Boubacar Dieng, lundi 1 juin 2009
Koto Ben, Merci pour ta clarevoyance!nous avons compris qu`il ne suffit pas de frequenter une ecole occidentale ou d`y vivre pour bien voir. Beaucoup de diaspouris nous prouvent ici sur la toile qu`ils sont aveugles par la neige d`europe a tel enseigne qu`ils oublient ou plutot feignent d`ignorer que le developpement n`est pas un accident de l`histoire. Merci pour ton combat de patriote.
K. Diallo, lundi 1 juin 2009
Wallahi c vrai. Le guineen a trop attendu et il ne faut plus lui dire d`attendre encore. Hey Ben Wallahi merci.
Soriba Camara, lundi 1 juin 2009
Il est important que les administrateurs de ce site ne publient pas seulement pour remplir leurs pages mais voyez l`article au fond car l`information est aussi importantes que ce que racontent certains sur le net tels sont les propos de ben pepito c`est vraiment inadmissible de publier u tel article avec ces expression non concevables d`actes de dignité envers les guinéens de l`exterieur les qualifiants de diaspouris ce honteux pour nous car certains pays se rejoissent bien de leurs ressortissants étrangers.

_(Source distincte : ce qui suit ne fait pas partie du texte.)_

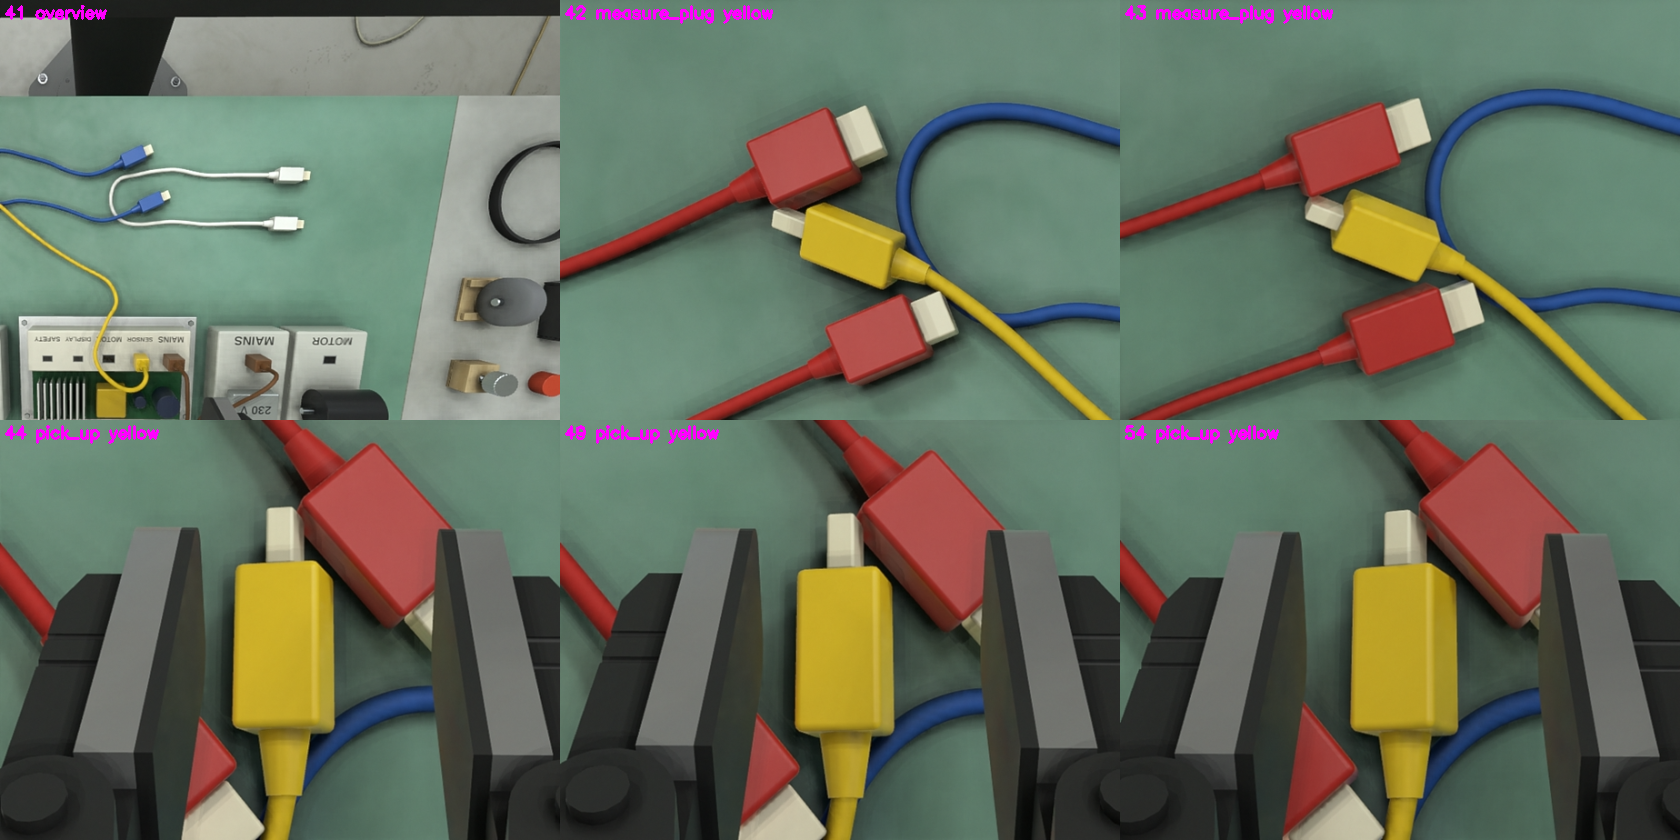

Seule les guinéens de mauvaise foi discriminent leurs ressortissants de l`exterieur . Il faut que cette expression de guinéens de l`étranger ne soit pas discriminatoire. Quand à ben pepito ce n`est pas des articles qu`il publi ce sont plutot des pages qu`il rempli.
Ismael Souare, dimanche 31 mai 2009
"... il est temps que les choses changent même brusquement. La peur de lendemains incertains ne doit pas nous amener à nous complaire de ce pouvoir vaudou installé par le Pharaon du CNDD." Voilà qui est bien dit! Et qui dit mieux?